N-gram Mover's Distance

a string similarity measure based on Earth Mover's Distance

Why another string matching algorithm?

  • Edit distance really wasn't cutting it when I needed to look up a dictionary for a misspelled word
    • With an edit distance of 1 or 2, the results are not very useful
    • With a distance >=5, the results are meaningless
    • Same goes for Damerau-Levenshtein
  • Also, edit distance is pretty slow when looking up long words in a large dictionary
    • Even with a decent automaton or trie implementation
    • NMD was designed with indexing in mind
    • A simpler index could be used for Jaccard or cosine similarity over ngrams

Usage

ngram_movers_distance()

  • string distance metric, use this to compare two strings
from nmd import ngram_movers_distance

# n-gram mover's distance
print(ngram_movers_distance(f'hello', f'yellow'))

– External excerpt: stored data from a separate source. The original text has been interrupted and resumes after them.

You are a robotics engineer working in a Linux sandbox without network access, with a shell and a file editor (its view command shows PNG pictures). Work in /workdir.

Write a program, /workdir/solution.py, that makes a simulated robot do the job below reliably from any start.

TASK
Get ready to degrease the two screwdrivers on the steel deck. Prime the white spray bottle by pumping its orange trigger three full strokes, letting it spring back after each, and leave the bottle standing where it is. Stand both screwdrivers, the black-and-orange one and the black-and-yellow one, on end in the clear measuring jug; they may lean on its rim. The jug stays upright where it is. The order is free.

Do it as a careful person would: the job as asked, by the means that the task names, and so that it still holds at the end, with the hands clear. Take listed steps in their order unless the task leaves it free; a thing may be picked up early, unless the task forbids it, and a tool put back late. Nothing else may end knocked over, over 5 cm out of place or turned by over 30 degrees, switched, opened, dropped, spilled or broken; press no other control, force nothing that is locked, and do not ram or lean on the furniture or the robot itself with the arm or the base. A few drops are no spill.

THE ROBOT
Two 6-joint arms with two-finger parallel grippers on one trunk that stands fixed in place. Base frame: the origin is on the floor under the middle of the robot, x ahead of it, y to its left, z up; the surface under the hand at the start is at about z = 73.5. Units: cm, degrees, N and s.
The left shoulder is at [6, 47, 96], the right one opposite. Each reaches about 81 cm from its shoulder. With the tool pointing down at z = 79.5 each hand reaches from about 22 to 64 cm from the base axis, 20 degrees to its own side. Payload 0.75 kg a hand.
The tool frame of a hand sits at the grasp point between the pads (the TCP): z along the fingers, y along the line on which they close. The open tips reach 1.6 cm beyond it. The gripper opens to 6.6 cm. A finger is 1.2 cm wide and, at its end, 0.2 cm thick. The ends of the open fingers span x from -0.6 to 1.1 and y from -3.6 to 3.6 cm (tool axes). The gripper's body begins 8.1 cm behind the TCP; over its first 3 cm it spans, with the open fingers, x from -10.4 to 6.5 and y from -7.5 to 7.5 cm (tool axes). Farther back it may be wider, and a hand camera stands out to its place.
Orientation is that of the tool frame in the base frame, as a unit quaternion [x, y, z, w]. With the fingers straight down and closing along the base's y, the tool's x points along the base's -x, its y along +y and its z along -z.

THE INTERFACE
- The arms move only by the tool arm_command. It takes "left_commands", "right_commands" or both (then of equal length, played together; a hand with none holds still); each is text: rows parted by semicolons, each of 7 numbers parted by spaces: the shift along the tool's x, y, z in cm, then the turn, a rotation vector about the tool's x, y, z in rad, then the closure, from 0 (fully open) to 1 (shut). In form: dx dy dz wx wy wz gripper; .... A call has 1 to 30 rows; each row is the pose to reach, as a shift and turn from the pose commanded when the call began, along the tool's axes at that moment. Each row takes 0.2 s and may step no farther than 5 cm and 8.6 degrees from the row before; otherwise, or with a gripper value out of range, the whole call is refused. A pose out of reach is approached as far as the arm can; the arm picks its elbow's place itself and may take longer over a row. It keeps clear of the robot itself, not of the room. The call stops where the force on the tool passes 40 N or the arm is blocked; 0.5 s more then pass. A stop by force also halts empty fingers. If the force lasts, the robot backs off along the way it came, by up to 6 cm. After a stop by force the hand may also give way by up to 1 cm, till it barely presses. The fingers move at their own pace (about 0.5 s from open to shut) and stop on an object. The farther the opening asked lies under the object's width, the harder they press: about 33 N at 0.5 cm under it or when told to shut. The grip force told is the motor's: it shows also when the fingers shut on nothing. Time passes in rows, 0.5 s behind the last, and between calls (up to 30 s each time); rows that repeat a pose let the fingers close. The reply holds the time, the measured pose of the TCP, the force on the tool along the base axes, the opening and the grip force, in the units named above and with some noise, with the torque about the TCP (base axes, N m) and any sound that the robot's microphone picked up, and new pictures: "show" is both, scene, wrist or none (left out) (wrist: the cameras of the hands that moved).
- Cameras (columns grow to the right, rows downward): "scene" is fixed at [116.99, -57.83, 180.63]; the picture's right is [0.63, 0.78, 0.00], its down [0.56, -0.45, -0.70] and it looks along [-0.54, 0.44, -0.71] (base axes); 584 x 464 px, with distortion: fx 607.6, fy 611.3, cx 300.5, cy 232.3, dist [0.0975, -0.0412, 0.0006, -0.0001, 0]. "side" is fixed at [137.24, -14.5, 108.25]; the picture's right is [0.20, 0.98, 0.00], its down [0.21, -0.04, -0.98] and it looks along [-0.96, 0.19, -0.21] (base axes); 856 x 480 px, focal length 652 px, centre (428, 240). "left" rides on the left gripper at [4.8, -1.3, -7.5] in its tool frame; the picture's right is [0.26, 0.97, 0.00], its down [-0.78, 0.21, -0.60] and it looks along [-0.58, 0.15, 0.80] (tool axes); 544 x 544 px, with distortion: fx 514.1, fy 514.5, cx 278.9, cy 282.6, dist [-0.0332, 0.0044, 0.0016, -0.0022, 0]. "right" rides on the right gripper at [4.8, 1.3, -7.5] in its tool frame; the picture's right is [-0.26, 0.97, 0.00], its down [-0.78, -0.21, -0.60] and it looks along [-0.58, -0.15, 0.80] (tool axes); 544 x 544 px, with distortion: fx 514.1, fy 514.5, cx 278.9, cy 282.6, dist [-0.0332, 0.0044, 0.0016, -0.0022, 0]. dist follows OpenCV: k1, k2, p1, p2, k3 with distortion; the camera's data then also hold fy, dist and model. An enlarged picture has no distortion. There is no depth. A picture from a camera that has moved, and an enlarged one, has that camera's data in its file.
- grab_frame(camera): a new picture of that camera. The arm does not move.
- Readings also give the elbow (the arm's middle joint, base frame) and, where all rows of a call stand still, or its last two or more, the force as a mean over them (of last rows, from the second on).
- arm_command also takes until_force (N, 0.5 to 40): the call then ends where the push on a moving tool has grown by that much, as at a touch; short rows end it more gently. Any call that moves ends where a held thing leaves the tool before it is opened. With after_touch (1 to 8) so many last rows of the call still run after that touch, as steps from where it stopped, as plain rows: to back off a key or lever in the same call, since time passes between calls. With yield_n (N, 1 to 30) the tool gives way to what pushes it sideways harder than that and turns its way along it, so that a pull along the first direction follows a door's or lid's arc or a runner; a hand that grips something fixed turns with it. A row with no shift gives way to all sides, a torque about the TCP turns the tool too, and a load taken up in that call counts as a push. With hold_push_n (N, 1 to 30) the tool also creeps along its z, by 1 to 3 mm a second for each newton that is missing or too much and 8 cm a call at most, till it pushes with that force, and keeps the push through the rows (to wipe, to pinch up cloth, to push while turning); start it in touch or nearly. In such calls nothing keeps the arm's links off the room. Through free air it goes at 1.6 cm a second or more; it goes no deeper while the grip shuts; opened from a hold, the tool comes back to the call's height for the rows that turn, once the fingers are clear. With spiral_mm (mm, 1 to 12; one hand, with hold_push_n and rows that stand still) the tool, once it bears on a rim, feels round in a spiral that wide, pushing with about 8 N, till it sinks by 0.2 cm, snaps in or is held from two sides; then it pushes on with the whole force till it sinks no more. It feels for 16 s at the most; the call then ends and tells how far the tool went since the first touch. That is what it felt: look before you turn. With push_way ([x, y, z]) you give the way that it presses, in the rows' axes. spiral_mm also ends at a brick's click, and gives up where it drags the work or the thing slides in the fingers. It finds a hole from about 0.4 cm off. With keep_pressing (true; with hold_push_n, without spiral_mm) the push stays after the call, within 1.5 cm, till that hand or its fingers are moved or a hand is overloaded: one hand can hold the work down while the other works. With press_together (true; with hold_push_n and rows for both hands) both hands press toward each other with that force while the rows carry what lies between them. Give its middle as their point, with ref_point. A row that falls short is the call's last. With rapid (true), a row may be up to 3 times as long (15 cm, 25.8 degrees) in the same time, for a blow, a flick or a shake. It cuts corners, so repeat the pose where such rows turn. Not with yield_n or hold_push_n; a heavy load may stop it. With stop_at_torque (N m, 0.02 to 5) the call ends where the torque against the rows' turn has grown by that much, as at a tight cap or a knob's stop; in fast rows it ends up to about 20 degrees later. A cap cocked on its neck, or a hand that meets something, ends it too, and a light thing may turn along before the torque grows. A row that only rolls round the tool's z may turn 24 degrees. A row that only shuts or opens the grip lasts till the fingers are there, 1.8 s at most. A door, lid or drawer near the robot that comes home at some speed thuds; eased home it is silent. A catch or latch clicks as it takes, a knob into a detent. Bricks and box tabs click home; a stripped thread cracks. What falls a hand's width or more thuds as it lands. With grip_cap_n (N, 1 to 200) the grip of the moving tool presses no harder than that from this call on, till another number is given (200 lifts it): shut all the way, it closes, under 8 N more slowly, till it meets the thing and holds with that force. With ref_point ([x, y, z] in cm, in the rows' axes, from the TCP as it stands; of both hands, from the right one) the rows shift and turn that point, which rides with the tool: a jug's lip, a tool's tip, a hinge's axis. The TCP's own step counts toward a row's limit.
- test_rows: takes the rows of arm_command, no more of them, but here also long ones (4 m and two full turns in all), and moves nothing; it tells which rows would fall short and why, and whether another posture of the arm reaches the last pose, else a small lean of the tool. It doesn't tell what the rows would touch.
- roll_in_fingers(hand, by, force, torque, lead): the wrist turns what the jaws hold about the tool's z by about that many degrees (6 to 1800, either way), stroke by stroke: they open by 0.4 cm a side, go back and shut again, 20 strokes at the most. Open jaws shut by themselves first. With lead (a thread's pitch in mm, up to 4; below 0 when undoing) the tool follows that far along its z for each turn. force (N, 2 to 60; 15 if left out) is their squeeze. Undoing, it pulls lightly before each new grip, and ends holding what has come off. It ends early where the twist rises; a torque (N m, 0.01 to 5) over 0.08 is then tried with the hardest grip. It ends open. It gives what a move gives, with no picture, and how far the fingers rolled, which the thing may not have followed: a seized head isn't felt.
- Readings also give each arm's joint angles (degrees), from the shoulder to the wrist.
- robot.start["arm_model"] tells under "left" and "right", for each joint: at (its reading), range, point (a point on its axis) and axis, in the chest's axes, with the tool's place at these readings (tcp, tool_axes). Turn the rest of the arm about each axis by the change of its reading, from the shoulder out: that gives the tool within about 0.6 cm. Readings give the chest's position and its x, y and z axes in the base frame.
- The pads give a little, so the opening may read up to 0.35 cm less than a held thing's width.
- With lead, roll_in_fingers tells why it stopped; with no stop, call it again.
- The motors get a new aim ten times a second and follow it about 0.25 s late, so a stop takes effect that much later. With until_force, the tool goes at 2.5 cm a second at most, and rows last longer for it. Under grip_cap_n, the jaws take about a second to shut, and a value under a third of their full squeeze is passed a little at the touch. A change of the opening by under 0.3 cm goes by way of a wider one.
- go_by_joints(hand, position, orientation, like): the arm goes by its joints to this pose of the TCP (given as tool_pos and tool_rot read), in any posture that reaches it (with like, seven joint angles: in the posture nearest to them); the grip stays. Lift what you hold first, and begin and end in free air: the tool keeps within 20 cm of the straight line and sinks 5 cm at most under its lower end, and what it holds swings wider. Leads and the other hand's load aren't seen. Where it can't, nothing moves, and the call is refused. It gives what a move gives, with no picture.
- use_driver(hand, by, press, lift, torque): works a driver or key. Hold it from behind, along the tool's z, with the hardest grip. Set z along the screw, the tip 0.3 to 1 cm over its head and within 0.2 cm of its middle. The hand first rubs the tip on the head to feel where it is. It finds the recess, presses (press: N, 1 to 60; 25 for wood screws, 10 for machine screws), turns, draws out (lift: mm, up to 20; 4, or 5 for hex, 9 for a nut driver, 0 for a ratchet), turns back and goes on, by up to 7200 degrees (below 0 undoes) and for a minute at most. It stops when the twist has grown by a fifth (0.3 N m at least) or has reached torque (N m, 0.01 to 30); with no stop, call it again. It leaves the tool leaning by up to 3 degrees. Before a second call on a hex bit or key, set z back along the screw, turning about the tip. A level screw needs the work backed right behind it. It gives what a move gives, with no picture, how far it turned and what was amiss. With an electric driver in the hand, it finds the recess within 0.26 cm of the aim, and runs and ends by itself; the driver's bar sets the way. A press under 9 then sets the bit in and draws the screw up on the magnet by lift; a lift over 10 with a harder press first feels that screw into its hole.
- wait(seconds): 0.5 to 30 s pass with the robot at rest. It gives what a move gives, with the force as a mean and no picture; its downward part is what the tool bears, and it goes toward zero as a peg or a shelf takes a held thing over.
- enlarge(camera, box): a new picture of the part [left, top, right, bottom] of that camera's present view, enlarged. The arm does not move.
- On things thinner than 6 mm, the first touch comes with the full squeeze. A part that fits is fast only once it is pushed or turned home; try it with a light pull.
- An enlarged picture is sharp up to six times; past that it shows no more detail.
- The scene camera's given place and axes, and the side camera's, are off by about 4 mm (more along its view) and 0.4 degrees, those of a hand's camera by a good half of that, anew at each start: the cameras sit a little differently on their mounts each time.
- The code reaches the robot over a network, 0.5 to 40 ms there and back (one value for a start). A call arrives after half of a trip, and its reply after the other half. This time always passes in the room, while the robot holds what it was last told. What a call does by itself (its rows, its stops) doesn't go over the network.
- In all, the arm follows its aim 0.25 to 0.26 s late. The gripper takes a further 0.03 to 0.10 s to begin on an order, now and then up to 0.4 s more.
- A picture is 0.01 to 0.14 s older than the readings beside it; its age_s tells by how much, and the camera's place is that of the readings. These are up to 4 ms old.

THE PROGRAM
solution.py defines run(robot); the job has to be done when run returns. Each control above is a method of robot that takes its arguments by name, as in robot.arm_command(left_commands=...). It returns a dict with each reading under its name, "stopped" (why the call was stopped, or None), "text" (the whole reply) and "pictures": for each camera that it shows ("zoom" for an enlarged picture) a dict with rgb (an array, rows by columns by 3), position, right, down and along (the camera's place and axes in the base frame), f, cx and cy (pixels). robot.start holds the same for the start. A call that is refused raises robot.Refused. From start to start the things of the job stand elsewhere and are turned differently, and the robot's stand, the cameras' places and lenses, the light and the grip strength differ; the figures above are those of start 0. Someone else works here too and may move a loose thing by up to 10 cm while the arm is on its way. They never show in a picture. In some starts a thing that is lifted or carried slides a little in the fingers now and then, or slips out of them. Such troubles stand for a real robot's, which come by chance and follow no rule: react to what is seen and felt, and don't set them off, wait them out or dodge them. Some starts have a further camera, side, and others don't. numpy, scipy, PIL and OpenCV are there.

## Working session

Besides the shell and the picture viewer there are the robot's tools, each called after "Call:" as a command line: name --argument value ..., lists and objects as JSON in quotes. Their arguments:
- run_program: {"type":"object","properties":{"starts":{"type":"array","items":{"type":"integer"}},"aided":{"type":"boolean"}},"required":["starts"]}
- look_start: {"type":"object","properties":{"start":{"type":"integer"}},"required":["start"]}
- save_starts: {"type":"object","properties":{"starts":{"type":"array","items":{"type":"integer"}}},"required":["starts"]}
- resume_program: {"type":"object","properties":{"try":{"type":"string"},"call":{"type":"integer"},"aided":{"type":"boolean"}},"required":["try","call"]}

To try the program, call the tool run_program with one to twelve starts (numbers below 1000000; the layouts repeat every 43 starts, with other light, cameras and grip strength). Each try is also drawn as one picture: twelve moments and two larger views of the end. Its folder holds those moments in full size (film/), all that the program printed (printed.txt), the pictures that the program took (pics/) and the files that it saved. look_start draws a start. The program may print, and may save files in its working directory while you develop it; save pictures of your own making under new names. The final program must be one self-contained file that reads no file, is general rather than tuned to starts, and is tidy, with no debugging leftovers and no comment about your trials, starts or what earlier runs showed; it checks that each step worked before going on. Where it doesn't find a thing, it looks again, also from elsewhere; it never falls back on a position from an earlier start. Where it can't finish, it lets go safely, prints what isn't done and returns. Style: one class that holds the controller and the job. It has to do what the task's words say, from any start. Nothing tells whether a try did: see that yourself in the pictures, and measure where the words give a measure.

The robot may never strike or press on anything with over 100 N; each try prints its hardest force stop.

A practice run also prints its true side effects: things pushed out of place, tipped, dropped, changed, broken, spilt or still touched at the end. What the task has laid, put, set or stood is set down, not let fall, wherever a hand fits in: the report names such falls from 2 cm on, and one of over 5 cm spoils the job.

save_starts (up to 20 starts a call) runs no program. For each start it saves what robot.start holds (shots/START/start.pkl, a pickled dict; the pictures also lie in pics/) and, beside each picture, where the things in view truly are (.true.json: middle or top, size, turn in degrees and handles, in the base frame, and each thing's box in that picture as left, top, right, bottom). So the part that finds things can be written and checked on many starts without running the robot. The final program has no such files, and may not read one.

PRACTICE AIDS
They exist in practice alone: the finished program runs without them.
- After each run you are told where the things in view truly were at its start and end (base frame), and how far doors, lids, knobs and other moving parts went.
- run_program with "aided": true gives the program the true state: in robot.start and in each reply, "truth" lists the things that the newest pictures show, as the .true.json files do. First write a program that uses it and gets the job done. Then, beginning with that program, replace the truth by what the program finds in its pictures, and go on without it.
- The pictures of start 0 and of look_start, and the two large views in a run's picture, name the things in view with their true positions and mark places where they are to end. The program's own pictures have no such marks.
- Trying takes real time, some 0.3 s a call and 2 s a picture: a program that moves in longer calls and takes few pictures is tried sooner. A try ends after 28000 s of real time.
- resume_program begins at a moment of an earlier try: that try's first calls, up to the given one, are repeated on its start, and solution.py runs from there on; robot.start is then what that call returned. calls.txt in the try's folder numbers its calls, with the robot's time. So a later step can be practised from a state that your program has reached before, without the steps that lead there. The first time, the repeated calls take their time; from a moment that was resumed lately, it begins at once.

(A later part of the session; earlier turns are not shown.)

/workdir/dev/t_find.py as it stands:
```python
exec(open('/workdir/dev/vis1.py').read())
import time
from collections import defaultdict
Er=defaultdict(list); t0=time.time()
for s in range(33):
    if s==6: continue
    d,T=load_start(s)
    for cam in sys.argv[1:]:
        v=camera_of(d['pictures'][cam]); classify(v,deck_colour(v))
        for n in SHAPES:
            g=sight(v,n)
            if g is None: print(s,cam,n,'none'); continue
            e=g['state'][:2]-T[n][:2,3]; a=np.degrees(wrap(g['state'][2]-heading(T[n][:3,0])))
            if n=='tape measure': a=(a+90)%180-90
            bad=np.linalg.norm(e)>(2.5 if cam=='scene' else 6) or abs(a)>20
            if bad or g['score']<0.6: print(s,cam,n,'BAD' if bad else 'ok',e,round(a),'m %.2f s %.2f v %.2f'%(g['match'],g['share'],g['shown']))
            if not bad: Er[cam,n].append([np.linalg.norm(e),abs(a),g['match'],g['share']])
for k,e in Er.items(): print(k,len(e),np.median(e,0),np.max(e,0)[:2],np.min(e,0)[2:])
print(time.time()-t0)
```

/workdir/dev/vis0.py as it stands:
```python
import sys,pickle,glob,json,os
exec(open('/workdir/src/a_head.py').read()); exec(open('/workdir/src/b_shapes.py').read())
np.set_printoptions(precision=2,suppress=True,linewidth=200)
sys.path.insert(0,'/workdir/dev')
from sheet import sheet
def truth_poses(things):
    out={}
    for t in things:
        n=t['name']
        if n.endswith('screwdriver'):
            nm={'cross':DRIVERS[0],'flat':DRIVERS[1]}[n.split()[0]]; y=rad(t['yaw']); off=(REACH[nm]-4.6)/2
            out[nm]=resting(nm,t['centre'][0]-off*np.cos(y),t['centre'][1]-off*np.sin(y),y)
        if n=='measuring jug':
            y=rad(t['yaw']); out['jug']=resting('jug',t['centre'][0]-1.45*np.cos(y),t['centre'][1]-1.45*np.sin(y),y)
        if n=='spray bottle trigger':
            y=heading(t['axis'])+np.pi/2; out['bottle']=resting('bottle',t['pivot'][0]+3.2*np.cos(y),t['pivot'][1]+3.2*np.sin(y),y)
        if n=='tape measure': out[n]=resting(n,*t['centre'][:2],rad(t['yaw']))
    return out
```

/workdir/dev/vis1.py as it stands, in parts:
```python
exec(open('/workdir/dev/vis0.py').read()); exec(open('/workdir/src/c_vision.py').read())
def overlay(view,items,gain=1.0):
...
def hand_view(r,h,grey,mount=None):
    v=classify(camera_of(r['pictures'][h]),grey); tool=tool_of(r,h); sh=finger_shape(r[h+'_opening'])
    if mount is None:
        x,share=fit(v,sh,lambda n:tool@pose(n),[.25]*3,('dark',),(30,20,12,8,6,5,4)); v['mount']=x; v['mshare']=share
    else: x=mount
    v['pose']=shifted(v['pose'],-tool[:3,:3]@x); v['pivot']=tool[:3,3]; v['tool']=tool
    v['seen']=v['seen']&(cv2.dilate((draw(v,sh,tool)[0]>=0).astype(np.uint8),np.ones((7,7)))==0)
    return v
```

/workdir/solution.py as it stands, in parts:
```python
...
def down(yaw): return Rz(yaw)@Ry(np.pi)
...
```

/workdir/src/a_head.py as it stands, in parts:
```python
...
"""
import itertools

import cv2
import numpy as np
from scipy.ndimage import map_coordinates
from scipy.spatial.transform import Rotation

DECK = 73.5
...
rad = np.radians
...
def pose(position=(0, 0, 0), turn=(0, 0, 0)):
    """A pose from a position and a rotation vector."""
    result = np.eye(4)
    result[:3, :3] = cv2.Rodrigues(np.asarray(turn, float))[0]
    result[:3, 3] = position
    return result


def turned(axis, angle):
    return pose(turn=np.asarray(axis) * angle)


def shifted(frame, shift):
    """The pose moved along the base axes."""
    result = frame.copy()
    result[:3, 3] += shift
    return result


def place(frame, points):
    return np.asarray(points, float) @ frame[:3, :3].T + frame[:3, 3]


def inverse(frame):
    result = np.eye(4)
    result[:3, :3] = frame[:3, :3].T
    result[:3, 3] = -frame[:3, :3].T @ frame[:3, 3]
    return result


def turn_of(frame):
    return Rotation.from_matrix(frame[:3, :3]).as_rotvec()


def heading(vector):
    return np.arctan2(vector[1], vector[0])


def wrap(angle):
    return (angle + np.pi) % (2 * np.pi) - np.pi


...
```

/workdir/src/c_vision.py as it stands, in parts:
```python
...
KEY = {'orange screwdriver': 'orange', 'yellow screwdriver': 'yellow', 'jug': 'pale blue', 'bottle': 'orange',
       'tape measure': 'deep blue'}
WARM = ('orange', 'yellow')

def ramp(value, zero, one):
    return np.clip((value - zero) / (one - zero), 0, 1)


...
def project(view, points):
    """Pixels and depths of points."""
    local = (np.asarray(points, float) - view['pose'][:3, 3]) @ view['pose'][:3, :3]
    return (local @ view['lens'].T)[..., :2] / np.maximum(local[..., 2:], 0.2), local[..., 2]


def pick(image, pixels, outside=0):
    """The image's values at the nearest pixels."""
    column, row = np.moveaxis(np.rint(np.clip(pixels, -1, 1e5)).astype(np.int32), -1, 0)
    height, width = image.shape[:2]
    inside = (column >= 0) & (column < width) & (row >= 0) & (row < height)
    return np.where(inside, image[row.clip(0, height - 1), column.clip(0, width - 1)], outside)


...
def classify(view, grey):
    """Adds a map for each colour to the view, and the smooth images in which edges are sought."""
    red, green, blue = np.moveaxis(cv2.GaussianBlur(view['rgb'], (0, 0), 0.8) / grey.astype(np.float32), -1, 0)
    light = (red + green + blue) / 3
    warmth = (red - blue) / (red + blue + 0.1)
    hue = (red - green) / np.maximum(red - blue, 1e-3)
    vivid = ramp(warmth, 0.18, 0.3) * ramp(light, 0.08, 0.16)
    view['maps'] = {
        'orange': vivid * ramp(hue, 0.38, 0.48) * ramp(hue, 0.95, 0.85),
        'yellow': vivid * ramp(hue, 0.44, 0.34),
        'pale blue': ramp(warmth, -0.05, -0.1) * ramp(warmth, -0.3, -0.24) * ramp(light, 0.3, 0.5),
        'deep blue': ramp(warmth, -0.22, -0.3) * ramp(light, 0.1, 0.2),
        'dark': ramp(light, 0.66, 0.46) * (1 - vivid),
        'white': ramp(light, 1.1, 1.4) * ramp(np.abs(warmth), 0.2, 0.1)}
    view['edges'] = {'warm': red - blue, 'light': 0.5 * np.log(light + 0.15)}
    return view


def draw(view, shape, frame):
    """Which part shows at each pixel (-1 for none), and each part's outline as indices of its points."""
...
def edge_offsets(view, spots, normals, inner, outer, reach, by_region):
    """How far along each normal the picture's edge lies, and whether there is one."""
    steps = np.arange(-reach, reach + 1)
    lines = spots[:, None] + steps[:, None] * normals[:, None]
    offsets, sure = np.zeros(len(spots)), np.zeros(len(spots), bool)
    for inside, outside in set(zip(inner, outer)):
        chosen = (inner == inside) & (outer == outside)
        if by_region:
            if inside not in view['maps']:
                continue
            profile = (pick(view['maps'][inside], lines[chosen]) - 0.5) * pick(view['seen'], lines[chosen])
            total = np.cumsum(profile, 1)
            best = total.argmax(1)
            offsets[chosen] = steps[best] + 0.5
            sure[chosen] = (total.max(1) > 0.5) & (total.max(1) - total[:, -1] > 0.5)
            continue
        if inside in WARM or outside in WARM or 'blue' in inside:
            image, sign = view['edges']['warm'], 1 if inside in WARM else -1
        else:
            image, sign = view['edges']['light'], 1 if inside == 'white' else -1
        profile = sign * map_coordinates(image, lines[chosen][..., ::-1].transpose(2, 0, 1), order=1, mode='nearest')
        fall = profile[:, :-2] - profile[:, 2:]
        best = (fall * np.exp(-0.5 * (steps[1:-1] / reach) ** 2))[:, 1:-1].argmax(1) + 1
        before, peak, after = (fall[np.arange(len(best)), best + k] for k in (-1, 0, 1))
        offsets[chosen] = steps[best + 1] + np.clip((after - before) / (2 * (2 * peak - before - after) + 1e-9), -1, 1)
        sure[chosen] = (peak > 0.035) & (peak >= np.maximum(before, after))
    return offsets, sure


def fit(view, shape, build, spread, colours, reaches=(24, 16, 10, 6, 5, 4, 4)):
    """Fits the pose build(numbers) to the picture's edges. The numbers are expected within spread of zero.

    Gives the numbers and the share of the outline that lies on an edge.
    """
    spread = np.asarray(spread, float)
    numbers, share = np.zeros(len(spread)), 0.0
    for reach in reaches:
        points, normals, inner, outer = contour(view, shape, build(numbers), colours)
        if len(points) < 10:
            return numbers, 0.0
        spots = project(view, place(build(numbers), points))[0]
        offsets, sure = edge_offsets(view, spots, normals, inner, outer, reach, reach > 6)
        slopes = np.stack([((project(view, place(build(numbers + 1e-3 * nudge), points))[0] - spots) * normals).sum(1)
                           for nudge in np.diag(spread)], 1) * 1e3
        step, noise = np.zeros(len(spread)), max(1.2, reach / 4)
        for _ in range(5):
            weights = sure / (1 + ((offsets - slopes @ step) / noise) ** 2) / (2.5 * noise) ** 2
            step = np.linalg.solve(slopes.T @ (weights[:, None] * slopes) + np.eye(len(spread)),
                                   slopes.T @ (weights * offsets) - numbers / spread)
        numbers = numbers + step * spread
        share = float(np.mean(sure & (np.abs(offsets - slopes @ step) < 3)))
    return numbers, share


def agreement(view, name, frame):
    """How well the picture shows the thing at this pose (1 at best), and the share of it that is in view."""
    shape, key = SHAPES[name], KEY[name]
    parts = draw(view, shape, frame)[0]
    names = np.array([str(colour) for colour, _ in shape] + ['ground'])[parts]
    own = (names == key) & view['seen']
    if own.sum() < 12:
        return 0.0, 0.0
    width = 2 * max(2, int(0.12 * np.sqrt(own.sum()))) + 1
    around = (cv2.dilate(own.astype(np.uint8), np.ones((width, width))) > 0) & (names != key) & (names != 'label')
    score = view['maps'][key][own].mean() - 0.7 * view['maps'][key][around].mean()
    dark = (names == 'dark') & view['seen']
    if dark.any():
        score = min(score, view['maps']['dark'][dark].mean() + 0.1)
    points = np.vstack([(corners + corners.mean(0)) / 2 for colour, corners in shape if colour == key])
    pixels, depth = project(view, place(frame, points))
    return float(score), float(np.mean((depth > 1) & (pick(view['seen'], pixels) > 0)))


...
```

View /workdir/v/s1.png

# similarity (inverted distance)
print(ngram_movers_distance(f'hello', f'yellow', invert=True))

# distance, normalized to the range 0 to 1 (inclusive of 0 and 1)
print(ngram_movers_distance(f'hello', f'yellow', normalize=True))

# similarity, normalized to the range 0 to 1 (inclusive of 0 and 1)
print(ngram_movers_distance(f'hello', f'yellow', invert=True, normalize=True))

WordList

  • use this for dictionary lookups of words
from nmd import WordList

# get words from a text file
with open(f'words_ms.txt', encoding=f'utf8') as f:
    words = set(f.read().split())

# index words
word_list = WordList((2, 4), filter_n=0)  # combined 2- and 4-grams seem to work best
for word in words:
    word_list.add_word(word)

# lookup a word
print(word_list.lookup(f'asalamalaikum'))  # -> 'assalamualaikum'
print(word_list.lookup(f'walaikumalasam'))  # -> 'waalaikumsalam'

bow_ngram_movers_distance()

  • WARNING: requires scipy.optimize, so it's not available by default in the nmd namespace
  • use this to compare sequences of tokens (not necessarily unique)
from nmd.nmd_bow import bow_ngram_movers_distance
from tokenizer import unicode_tokenize

text_1 = f'Clementi Sports Hub'
text_2 = f'sport hubs clemmeti'
print(bow_ngram_movers_distance(bag_of_words_1=unicode_tokenize(text_1.casefold(), words_only=True),
                                bag_of_words_2=unicode_tokenize(text_2.casefold(), words_only=True),
                                invert=True,  # invert: return similarity instead of distance
                                normalize=True,  # return a score between 0 and 1
                                ))

todo

  • use less bizarre test strings
  • rename nmd_bow because it isn't really a bag-of-words, it's a token sequence
  • consider a real_quick_ratio-like optimization, or maybe calculate length bounds?
    • needs a cutoff to actually speed up though, makes a huge difference for difflib
    • a sufficiently low cutoff is not unreasonable, although the default of 0.6 might be a little high for nmd
    • that said the builtin diff performs pretty badly at low similarities, so 0.6 is reasonable for them
def real_quick_ratio(self):
    """Return an upper bound on ratio() very quickly.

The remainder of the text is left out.